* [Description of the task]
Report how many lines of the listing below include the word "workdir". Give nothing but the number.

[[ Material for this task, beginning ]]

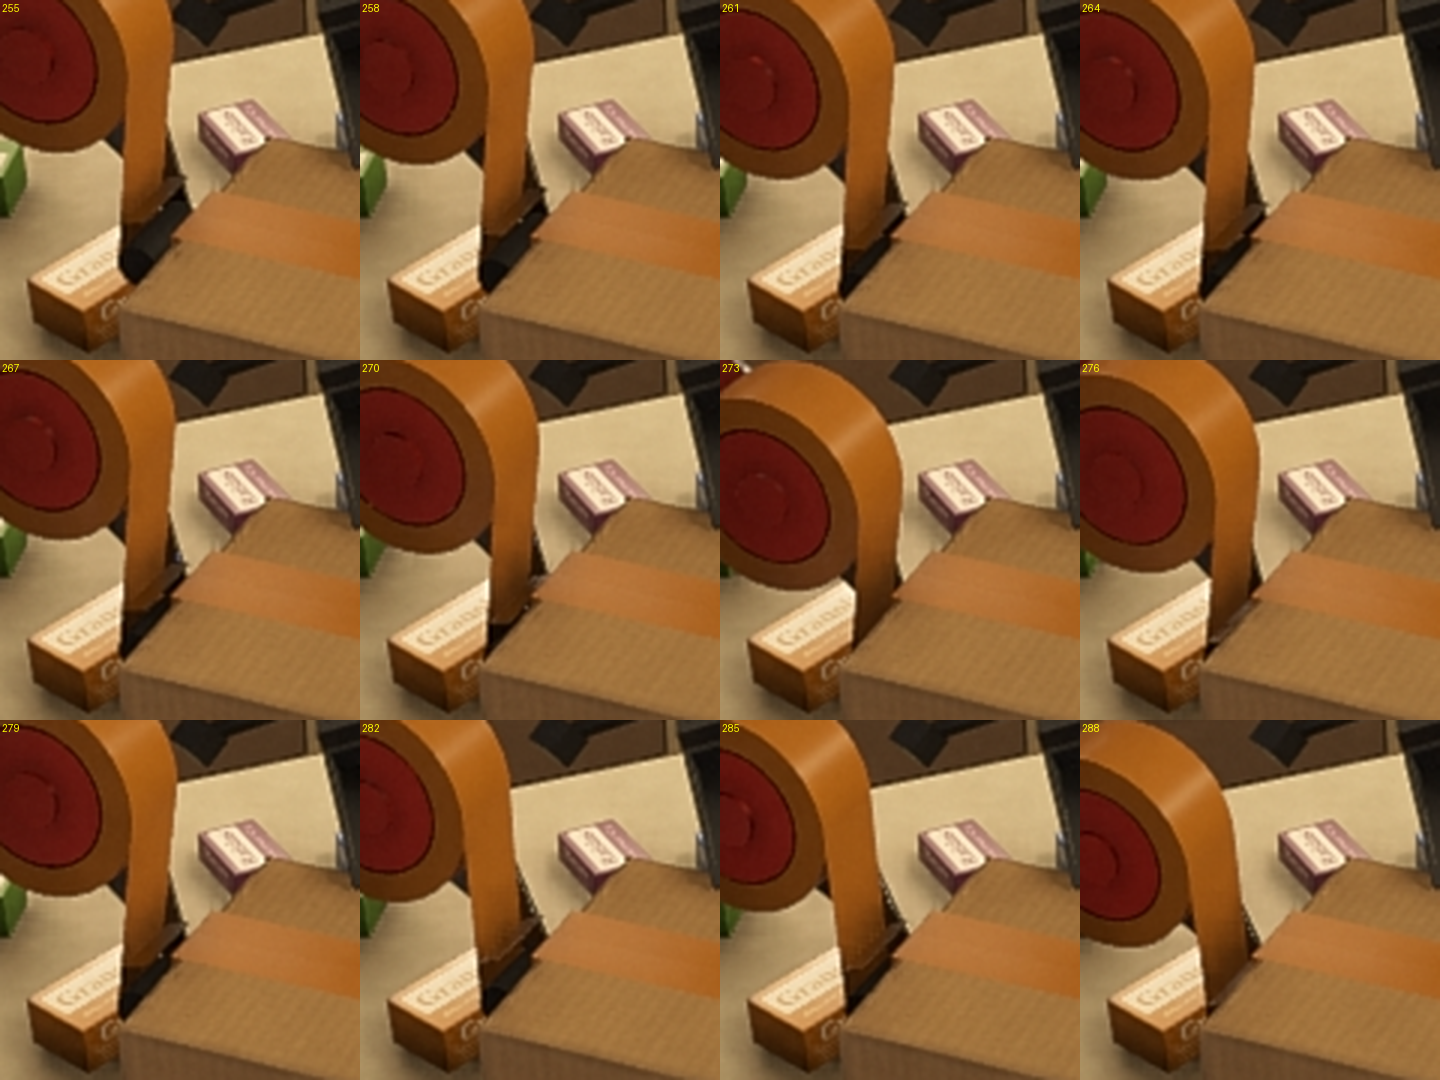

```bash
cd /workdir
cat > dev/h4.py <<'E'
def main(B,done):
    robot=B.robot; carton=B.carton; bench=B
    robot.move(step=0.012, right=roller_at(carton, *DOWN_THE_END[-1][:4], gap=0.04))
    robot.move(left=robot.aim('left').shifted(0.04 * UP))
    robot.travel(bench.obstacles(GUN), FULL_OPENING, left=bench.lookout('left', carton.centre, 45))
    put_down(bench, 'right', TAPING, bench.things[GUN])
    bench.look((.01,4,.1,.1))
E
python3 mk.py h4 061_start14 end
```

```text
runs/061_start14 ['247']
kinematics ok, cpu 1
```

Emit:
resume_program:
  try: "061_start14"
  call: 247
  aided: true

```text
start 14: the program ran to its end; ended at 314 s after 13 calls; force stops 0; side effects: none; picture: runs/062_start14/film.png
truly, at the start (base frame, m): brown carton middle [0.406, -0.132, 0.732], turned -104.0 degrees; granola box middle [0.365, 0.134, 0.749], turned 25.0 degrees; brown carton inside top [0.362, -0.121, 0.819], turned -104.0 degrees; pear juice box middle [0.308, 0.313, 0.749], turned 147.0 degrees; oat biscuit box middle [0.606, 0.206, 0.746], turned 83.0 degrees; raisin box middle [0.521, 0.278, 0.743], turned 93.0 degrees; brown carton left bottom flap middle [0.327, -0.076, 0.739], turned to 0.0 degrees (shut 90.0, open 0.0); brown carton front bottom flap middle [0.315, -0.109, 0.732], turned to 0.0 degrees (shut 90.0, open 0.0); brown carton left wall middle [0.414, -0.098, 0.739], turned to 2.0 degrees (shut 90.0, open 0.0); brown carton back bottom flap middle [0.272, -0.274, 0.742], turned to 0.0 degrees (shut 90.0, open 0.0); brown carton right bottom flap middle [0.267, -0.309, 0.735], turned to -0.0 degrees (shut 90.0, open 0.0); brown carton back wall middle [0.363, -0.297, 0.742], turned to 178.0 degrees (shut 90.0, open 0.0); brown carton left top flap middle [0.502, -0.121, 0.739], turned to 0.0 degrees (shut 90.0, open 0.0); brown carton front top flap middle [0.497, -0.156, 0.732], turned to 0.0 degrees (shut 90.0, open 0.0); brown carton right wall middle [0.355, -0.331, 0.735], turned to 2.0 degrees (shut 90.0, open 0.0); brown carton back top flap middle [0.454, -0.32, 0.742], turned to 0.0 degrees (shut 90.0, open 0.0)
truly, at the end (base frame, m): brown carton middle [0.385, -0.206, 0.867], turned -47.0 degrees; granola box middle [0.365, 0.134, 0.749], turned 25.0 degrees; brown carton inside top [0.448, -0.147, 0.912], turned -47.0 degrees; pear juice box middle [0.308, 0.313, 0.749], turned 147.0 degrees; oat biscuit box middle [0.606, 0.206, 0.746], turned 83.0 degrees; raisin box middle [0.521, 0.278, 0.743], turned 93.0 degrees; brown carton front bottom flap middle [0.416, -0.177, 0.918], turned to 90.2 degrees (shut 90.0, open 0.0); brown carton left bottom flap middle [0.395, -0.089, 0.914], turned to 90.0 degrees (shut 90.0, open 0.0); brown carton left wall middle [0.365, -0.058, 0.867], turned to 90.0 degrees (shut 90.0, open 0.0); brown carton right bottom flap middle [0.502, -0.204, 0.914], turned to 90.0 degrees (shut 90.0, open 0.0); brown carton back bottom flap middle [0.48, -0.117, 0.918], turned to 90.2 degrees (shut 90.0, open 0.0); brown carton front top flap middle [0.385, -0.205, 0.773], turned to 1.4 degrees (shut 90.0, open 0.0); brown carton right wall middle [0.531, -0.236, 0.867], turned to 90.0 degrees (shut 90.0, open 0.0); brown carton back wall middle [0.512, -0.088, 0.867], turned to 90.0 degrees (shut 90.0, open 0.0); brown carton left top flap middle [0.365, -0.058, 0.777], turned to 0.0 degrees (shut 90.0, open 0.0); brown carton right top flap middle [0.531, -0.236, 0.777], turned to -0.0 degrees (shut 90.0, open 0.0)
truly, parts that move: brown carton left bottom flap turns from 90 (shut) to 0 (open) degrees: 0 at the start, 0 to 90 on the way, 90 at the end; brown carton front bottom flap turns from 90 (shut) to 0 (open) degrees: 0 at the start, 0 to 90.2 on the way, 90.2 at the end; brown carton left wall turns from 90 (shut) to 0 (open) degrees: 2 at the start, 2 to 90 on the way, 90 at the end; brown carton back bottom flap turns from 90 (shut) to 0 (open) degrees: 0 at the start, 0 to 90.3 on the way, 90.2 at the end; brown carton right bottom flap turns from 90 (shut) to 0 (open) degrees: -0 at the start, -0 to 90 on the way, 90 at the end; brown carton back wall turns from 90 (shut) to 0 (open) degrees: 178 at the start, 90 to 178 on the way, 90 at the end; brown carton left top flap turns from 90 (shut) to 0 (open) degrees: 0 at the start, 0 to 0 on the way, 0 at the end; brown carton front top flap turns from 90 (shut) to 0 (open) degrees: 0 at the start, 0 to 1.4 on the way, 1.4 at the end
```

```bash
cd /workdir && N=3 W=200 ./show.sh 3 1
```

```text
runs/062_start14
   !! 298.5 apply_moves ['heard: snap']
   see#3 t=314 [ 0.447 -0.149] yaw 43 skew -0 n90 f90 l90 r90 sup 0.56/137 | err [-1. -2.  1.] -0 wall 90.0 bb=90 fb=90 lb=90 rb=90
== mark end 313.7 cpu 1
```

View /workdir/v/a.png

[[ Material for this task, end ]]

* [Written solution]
3